Can a 240mm AIO handle the Core i9-14900K under sustained load?
Yes, but it’ll run its fans harder and louder than a 280mm or 360mm AIO would. The Arctic Liquid Freezer III Pro 240’s thick 38mm radiator and VRM fan give it more headroom than standard 240mm AIOs for this chip, but expect fan speeds to rise under sustained Cinebench or rendering workloads. For daily use and gaming, a 240mm AIO is adequate. For extended compute workloads, step up to 280mm or 360mm.
Do AIOs need maintenance?
Modern sealed AIOs require zero maintenance. The coolant is sealed at the factory and doesn’t need to be refilled or changed. The pump can develop a rattle or fail after 5–8 years; air coolers don’t have this failure mode. Both categories are effectively maintenance-free for the life of a typical build.
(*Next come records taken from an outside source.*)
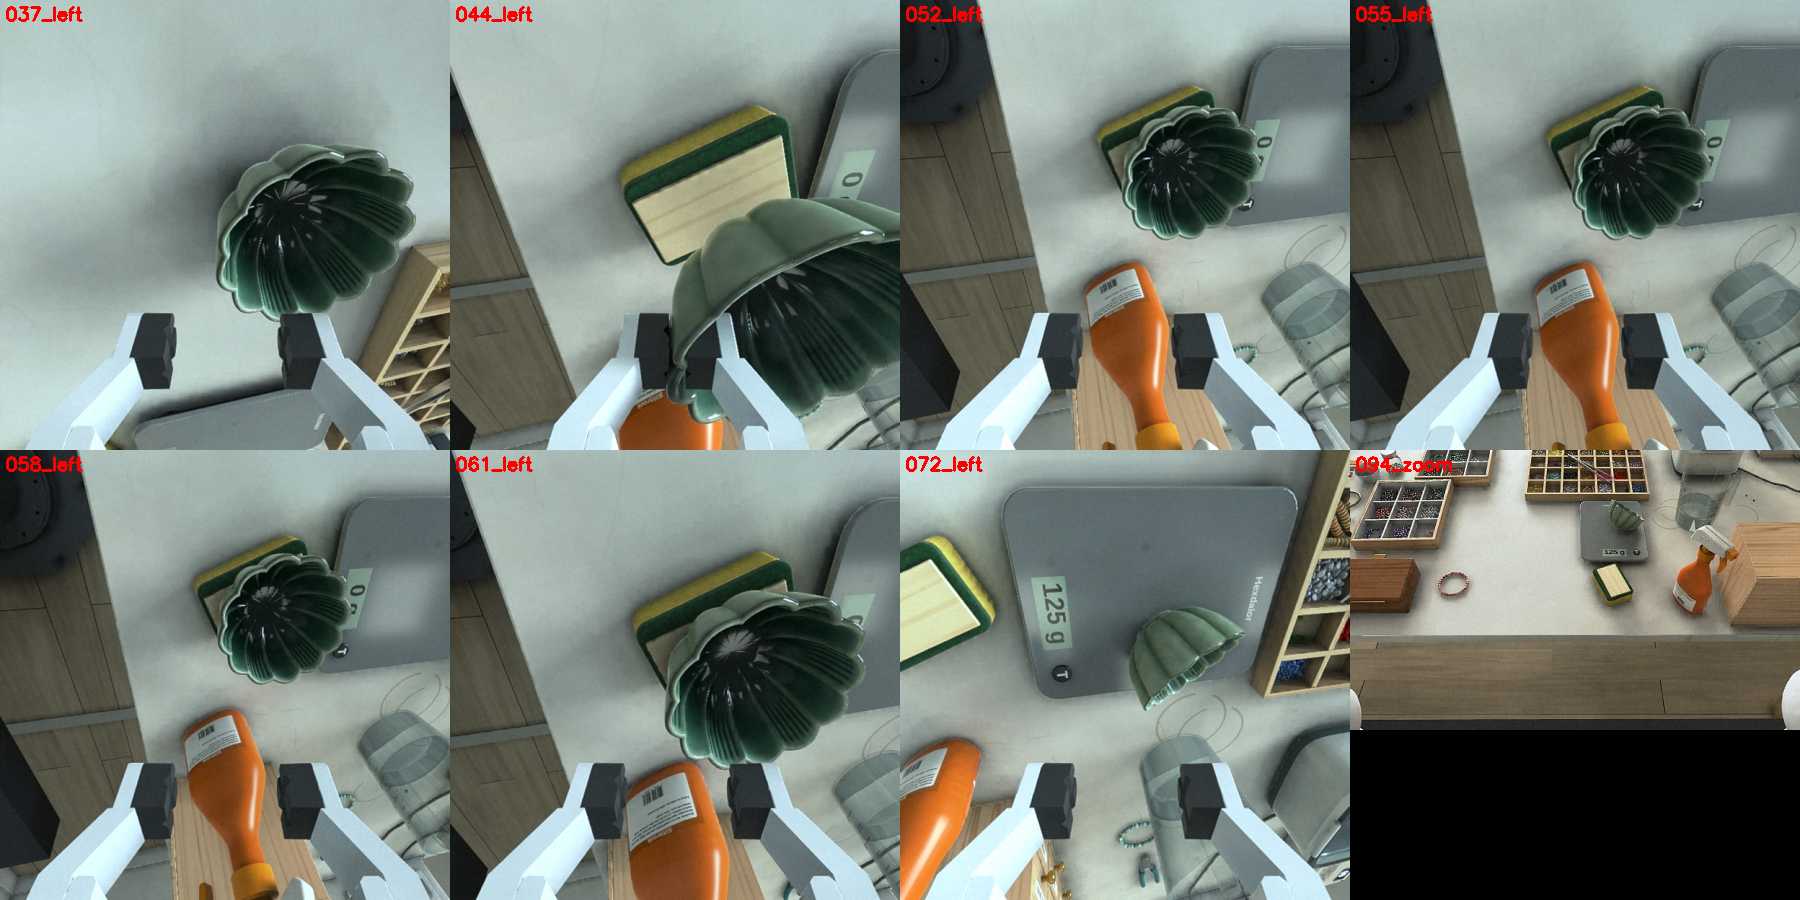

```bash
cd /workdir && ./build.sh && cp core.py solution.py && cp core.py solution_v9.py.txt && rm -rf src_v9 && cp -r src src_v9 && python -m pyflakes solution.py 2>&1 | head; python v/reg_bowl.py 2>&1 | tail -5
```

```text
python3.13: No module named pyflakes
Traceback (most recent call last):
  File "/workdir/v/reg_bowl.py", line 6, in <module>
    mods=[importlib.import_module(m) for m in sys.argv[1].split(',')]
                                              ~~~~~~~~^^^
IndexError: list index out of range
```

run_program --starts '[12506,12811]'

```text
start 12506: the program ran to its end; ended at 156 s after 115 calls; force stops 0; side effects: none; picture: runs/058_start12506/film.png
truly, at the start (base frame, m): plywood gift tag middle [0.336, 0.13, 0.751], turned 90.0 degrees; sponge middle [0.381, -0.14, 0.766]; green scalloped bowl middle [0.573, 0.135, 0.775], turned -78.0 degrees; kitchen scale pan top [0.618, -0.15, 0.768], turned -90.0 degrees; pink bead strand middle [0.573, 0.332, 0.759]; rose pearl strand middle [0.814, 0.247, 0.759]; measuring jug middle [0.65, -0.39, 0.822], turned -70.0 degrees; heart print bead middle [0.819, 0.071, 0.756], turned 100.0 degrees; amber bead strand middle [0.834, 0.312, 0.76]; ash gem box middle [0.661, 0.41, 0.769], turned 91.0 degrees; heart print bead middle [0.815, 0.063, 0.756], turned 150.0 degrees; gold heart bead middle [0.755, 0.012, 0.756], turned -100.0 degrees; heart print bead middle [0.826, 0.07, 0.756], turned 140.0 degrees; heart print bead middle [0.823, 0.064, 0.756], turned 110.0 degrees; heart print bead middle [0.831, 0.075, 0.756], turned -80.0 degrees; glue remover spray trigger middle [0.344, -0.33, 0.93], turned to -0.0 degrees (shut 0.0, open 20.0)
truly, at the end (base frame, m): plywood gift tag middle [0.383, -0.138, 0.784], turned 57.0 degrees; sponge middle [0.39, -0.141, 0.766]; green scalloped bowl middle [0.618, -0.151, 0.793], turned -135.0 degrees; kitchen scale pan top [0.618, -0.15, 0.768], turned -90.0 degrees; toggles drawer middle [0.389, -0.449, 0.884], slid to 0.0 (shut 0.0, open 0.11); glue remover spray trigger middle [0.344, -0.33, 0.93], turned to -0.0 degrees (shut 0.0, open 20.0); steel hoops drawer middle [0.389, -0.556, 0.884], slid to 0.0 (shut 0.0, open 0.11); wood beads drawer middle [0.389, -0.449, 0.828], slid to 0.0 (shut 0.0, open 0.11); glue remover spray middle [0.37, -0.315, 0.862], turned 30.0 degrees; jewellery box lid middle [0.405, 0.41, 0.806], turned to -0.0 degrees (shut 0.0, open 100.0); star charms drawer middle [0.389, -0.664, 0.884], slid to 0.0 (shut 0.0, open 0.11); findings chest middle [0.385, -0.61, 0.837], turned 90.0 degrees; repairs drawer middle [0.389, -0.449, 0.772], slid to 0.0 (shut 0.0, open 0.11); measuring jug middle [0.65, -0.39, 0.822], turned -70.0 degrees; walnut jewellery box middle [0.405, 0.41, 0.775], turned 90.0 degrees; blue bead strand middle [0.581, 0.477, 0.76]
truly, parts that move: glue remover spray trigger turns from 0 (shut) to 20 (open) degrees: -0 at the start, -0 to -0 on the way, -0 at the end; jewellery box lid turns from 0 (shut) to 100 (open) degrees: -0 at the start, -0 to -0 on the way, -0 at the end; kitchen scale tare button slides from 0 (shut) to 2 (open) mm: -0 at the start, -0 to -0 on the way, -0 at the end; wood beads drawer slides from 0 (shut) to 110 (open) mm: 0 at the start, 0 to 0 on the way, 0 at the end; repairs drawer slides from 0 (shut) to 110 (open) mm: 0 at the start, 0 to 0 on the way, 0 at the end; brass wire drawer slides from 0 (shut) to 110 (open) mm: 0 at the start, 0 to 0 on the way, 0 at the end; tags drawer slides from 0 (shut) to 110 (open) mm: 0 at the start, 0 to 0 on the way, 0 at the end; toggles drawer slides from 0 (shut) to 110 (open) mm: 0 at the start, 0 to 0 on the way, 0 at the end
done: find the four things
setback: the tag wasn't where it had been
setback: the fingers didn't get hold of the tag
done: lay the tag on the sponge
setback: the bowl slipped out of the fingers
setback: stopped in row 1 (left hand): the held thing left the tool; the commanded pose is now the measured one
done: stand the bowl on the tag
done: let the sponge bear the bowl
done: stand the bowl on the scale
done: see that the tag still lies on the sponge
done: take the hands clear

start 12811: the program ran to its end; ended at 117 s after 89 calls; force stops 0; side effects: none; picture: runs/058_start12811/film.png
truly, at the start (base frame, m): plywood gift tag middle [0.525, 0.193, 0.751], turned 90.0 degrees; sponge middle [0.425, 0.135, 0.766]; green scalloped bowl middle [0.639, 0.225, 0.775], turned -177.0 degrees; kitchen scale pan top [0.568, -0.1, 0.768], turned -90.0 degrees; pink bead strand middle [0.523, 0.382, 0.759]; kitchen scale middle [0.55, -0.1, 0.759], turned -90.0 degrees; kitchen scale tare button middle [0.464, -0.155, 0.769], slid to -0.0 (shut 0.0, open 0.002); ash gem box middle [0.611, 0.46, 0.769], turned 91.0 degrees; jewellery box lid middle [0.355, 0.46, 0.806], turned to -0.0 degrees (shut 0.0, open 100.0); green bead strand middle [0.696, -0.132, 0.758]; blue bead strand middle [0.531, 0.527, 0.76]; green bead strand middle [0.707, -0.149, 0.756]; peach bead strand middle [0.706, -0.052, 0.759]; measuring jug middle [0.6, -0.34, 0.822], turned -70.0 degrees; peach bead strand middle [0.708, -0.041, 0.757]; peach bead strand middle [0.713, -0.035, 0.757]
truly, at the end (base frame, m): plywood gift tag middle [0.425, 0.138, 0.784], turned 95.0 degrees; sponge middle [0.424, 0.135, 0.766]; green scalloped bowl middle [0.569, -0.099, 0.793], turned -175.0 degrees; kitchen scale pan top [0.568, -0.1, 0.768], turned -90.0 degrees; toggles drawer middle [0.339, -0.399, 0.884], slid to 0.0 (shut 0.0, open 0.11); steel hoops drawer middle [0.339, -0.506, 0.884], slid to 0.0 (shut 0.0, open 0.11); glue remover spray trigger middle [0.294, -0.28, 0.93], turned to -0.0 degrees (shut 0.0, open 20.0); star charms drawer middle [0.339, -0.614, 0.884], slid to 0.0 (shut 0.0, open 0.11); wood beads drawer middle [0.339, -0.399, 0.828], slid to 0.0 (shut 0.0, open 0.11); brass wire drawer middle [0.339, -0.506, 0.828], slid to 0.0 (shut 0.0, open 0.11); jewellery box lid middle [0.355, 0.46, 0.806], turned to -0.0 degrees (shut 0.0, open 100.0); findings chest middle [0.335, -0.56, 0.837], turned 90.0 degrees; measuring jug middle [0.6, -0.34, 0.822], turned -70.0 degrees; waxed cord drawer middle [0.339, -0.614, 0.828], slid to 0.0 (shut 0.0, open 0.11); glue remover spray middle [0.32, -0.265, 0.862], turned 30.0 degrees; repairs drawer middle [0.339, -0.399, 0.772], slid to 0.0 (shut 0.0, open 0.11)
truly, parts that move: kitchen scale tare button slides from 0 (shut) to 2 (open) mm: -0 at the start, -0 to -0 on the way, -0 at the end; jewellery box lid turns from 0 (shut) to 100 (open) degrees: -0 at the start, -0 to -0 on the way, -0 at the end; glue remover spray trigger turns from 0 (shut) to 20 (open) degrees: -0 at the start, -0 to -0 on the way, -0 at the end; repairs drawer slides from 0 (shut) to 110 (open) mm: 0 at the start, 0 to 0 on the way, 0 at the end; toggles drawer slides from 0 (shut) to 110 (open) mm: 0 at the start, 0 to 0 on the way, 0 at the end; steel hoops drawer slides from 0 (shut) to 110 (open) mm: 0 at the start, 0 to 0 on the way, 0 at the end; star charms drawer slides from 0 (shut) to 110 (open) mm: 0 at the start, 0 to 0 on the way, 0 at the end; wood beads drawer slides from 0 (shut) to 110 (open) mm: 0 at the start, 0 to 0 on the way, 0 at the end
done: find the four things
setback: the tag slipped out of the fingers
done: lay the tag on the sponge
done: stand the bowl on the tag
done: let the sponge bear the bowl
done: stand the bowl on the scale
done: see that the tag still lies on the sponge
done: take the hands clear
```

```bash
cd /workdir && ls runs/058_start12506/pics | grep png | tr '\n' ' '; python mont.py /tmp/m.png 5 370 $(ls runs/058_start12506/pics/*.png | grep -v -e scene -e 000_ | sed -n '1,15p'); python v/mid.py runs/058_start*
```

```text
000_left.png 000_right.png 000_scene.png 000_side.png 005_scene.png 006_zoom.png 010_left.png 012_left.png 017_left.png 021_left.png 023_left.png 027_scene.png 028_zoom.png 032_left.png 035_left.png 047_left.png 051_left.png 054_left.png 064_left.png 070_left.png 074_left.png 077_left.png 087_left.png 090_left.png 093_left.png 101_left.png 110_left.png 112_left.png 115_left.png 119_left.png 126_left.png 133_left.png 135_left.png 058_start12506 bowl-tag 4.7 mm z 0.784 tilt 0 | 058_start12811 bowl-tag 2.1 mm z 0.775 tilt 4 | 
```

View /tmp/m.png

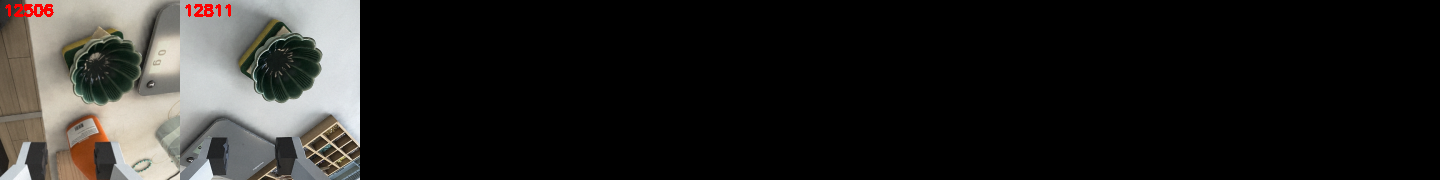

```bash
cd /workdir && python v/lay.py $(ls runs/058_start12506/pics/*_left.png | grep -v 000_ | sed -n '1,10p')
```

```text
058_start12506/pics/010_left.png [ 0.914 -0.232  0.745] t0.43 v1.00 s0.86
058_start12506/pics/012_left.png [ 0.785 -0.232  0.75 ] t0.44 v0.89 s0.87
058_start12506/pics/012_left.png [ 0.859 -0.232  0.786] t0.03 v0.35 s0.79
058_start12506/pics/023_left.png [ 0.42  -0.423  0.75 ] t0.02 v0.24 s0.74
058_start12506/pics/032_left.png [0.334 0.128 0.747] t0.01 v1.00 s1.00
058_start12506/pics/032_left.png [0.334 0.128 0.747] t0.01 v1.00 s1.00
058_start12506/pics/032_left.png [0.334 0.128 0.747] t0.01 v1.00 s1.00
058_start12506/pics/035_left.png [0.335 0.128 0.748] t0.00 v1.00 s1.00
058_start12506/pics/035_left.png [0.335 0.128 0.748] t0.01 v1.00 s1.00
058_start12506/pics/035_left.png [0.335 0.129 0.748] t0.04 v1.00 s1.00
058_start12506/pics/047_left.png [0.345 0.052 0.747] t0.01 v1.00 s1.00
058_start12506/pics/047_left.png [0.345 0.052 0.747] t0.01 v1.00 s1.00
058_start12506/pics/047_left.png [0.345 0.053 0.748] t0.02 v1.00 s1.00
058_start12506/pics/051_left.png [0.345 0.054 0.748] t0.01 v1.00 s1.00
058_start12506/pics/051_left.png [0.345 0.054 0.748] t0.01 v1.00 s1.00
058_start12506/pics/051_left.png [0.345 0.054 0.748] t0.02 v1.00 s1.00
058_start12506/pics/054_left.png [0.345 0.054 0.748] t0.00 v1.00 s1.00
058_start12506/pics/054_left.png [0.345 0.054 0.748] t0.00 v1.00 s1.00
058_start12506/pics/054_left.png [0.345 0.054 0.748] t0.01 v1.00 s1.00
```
What case clearance do I need for the Noctua NH-D15 G2?
168mm minimum from motherboard tray to side panel. Most standard ATX mid-towers (Fractal North, Lian Li Lancool 216, NZXT H510) have 160–170mm clearance — verify your specific case spec. Compact mid-towers and mATX cases are a tighter fit.
The Bottom Line
For most builders pairing with a mainstream gaming CPU, the Thermalright Peerless Assassin 120 SE at $35 is the correct answer — it’s quieter, more reliable, and nearly as capable thermally as AIOs costing twice as much. If you’re running a high-TDP Intel or AMD chip under sustained workloads, the Arctic Liquid Freezer III Pro 240 at $79 delivers the best thermal performance in the 240mm AIO category without paying a premium for LCD cosmetics. The Noctua NH-D15 G2 at $179 is the right pick for builders who want air-cooler reliability at AIO-class performance and plan to stay on the same cooler through the next CPU generation.